Em causa está a capacidade que temos de usar o nosso talento, a nossa mobilização e as nossas forças argumentativas numa verdadeira participação cívica. O voto é uma obrigação moral e ética de quem respeita a democracia. O referendo é uma forma de democracia directa e participativa que tem, neste domingo, o seu certificado de saúde ou de óbito.
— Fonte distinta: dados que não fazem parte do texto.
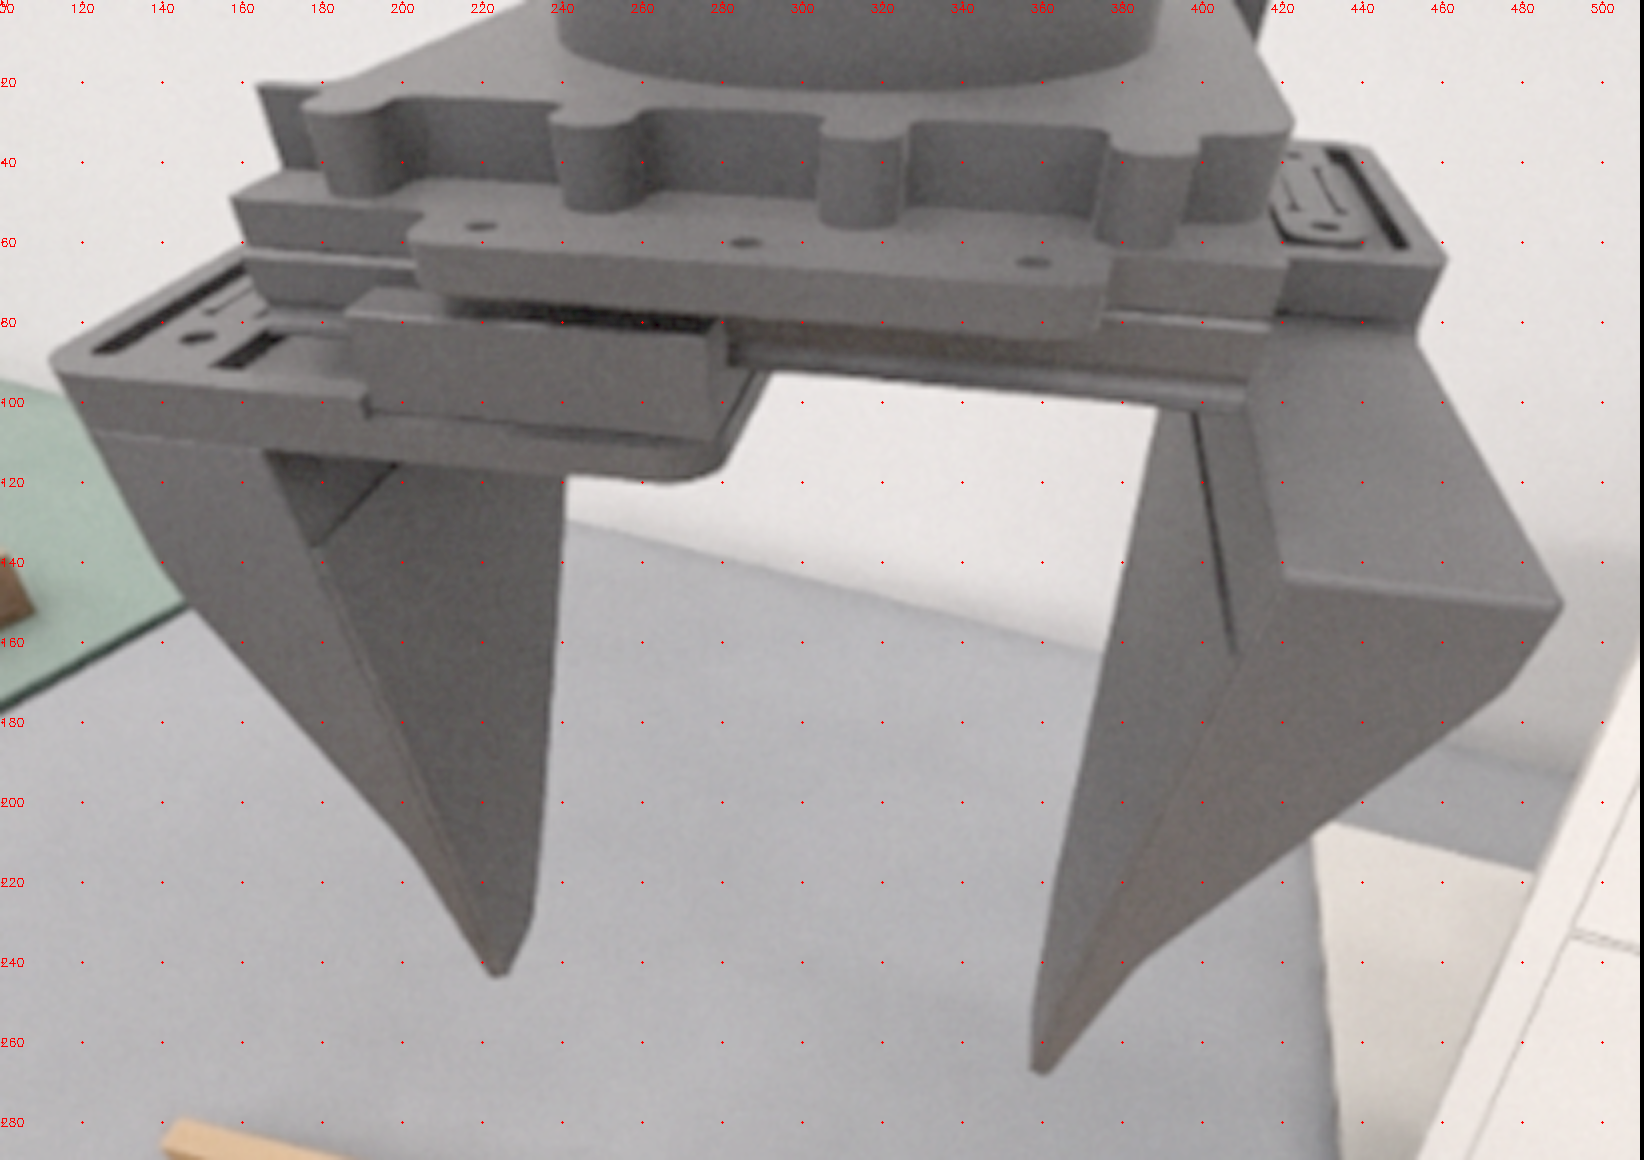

Se a sociedade civil, tantas vezes indignada por não poder fazer ouvir a sua voz, se abstiver neste referendo, deixa de haver razão política para a sua manutenção.

Em causa está a forma como a mulher é ainda considerada pela nossa sociedade. Muito se tem falado dos direitos do feto, da inviolabilidade e do respeito pelo ser humano e pela vida. Mas a verdade é que, desde o momento em que engravida, a mulher deixa de ter o direito de ser considerada um ser humano inteiro, com capacidade de discernimento, com autoridade para dispor da sua vida, da sua saúde mental e física, passando a ser apenas o ninho, o cesto, aquela que carrega, que importa menos, que perde a sua individualidade própria e passa a existir em função de.

Em causa estão os conceitos de decisão informada, de aconselhamento livre, de eficaz e real igualdade de oportunidade no acesso ao conhecimento, à saúde, à educação sexual, ao planeamento familiar, ao abolir da ignorância, do medo e da insegurança que florescem na clandestinidade.

Em causa está a capacidade de podermos olhar com realismo e verdade um problema social e não tentarmos impor aquilo que cada um pensa a toda a sociedade, ou seja, está em causa a nossa noção de solidariedade e tolerância, sem relativismos morais.

Tantas vezes responsabilizamos a classe política e os partidos pelo distanciamento entre os decisores e a generalidade da população. Domingo é altura de assumirmos a nossa responsabilidade – votando!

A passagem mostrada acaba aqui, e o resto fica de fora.